Right? Right. So these are not making big parts of the bigness we were describing, like parts taller than you at a powder bed. I haven’t seen that yet.

Julia Hider 

That would that would be a lot of powder.

Peter Zelinski 

But these are machines also that are scaling up and the, and the really accomplished users of these machines, for the most part, are pushing for bigger envelope sizes and their engineering challenges. They’re maintaining the consistency and precision of the laser across a bigger build volume, managing the thermal effects across a bigger build volume. That is being accomplished. We’re going there. And there’s this really important reason why that’s so valuable. Sintavia in Florida is a manufacturer.

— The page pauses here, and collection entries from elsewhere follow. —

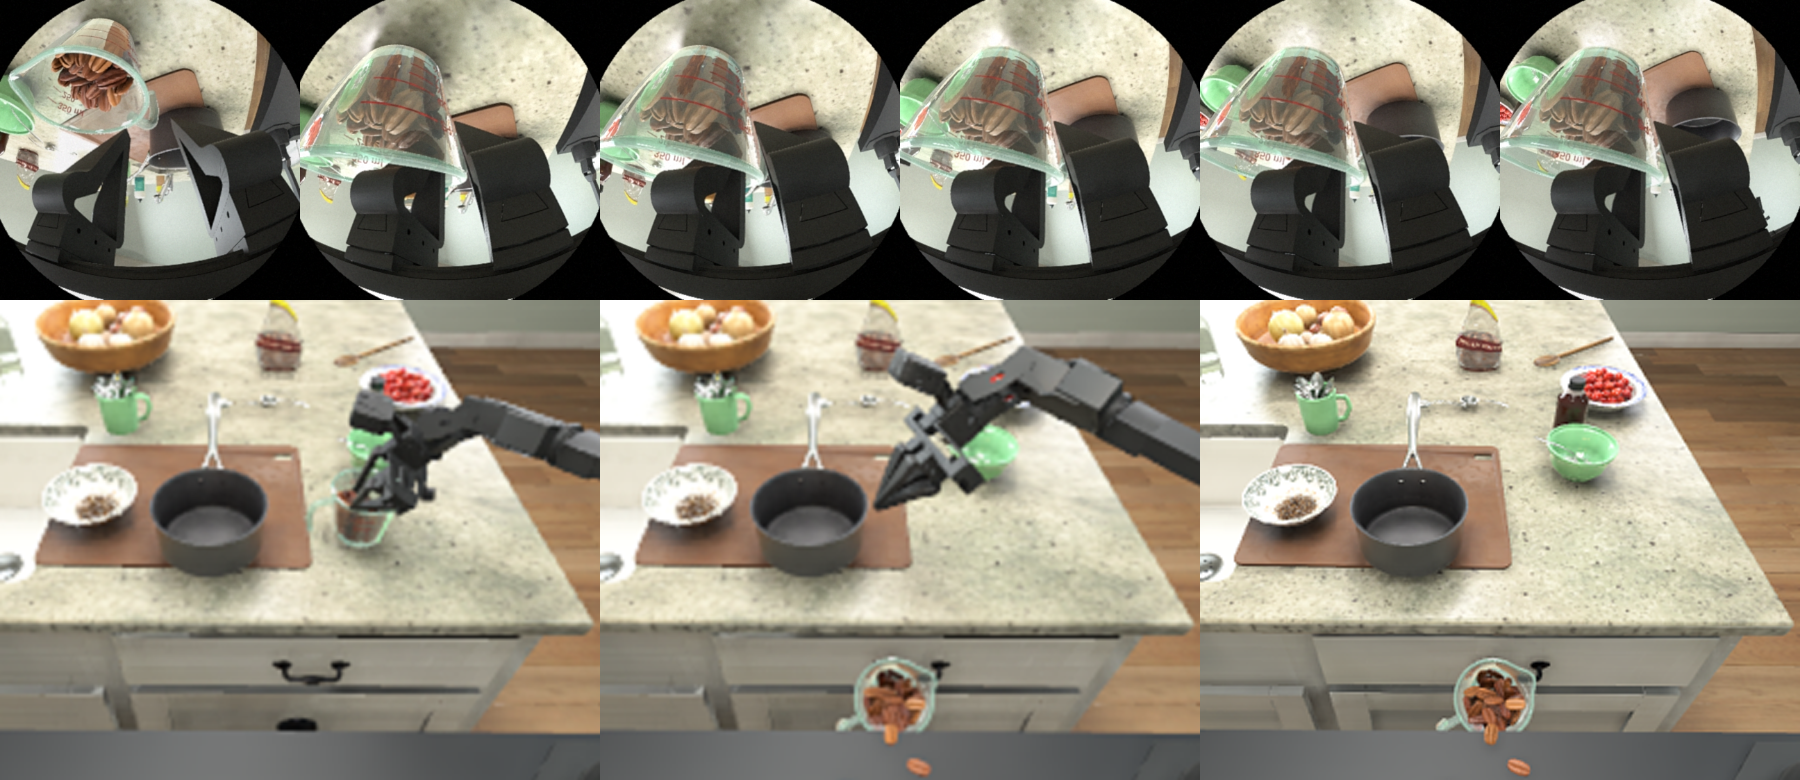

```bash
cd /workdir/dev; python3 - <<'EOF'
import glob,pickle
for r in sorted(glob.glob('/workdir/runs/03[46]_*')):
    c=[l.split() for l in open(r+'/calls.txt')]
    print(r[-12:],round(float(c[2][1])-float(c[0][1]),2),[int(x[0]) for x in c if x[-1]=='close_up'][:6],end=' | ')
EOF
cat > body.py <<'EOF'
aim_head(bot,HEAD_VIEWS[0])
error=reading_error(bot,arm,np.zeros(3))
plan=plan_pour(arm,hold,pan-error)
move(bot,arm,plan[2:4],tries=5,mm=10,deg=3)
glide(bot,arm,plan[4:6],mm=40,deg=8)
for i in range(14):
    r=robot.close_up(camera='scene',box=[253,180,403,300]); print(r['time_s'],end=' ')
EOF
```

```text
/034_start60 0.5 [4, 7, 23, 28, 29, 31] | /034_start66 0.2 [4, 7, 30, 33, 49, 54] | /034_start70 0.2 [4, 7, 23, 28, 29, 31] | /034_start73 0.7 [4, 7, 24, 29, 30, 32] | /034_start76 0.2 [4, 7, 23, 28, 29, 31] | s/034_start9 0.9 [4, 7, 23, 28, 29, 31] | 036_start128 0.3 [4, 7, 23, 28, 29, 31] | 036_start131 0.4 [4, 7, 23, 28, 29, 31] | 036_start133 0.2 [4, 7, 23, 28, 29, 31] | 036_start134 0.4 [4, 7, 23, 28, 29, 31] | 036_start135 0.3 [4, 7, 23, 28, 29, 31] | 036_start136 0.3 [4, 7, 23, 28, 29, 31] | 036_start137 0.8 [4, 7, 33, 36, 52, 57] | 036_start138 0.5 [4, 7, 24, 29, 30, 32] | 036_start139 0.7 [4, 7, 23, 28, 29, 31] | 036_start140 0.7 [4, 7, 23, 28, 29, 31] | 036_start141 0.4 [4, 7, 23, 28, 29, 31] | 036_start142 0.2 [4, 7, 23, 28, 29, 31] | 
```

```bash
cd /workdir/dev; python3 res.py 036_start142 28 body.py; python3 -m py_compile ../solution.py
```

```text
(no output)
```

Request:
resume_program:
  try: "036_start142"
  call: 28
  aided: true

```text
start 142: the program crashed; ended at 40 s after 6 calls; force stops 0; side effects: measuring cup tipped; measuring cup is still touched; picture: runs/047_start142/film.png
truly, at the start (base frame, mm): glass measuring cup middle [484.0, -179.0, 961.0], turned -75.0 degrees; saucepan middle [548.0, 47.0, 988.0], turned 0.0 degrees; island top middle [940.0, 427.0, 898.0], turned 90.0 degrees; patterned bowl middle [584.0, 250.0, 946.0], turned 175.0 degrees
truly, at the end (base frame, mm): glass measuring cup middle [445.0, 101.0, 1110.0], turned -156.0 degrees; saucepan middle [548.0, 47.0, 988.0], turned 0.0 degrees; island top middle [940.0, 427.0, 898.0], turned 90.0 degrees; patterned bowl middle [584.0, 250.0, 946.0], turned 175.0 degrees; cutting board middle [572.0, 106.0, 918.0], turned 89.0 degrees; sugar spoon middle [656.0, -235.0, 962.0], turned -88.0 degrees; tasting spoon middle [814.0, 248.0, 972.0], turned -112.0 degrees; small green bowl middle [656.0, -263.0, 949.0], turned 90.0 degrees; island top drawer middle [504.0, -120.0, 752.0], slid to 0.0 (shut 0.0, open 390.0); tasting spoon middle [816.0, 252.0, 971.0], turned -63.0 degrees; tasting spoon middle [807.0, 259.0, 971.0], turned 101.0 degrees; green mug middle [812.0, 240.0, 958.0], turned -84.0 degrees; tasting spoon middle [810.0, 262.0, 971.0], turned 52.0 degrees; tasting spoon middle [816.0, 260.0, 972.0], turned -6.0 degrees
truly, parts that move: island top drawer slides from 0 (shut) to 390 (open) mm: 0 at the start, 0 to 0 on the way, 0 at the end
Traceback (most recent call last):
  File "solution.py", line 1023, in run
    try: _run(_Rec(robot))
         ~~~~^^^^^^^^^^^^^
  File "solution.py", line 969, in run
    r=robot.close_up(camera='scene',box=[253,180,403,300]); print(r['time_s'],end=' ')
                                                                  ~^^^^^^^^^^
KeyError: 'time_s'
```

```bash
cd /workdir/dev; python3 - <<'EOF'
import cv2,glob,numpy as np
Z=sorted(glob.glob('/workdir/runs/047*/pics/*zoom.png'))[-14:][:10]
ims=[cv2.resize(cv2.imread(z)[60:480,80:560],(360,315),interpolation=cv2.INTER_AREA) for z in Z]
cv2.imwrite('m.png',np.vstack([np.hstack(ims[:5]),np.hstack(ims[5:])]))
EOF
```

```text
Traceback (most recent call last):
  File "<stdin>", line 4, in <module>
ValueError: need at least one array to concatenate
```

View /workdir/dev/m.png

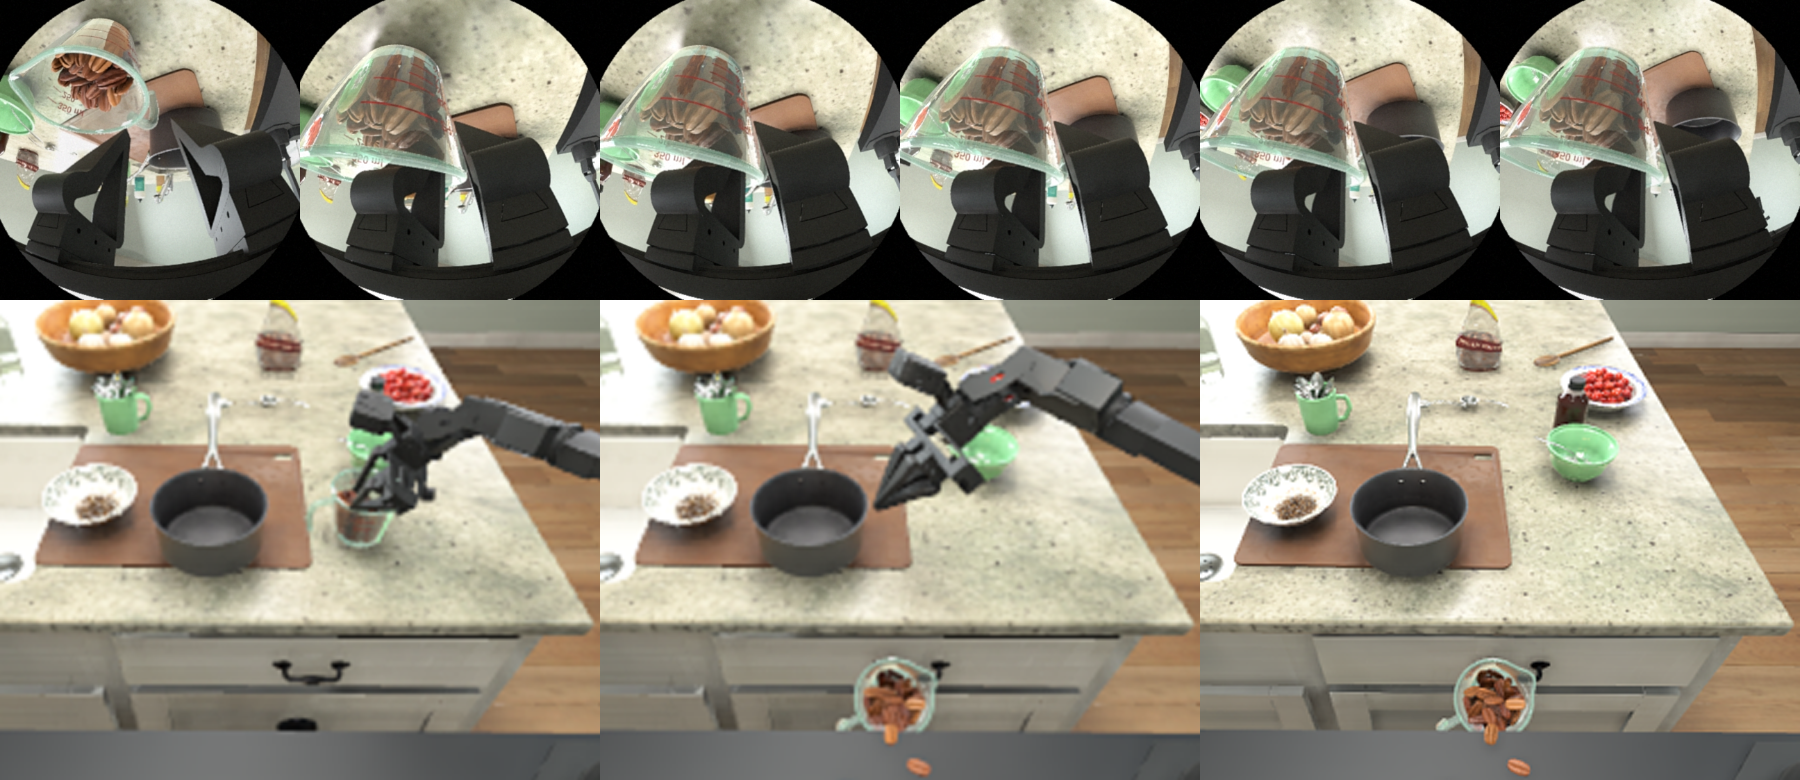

They make engine related aircraft parts — is sort of their niche and their specialty — and they want to go bigger with laser powder bed fusion and the CEO there, Brian Neff, pointed out like the simple fact that a big machine, it lets you do really big parts. So even more assembly consolidation, but the other thing is, it lets you do lots of little parts at the same time if you want to too, and that’s pretty huge. And that’s another example of additive at larger scales, that isn’t quite the same as other manufacturing processes. Like, you could use a really big CNC machine tool to machine lots of parts. But it’s not as straightforward. You’d have to fixture all those little parts — you’d have to do all that setup. It doesn’t look like that in additive a build of, like, 100 tiny parts in the same build versus one big complicated part. It’s the same level of prep time for the one build or the other. It looks kind of the same as far as the use of that machine. And that makes bigger powder bed machines really versatile.

Julia Hider 

Yeah, that’s a really interesting point how it doesn’t translate in the same way to subtractive manufacturing as it does in additive manufacturing.